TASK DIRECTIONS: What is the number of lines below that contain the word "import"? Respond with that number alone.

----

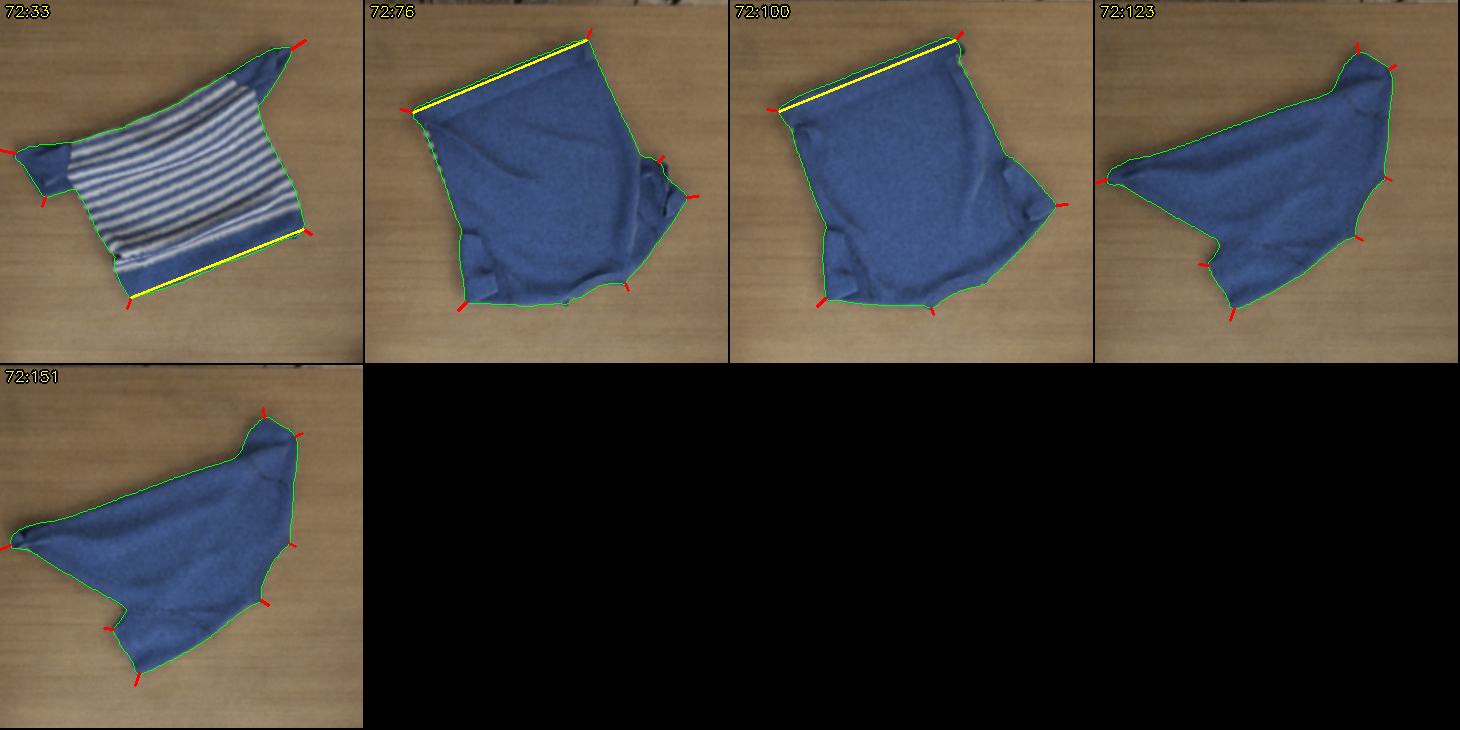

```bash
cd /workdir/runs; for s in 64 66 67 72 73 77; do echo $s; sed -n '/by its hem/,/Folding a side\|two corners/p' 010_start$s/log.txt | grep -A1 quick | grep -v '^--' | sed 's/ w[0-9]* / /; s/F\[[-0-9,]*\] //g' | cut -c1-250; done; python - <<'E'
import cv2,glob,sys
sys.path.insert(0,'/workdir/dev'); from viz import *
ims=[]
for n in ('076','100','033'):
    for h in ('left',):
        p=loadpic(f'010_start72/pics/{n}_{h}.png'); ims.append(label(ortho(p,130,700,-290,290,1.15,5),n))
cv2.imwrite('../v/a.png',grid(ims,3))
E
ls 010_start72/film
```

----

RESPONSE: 2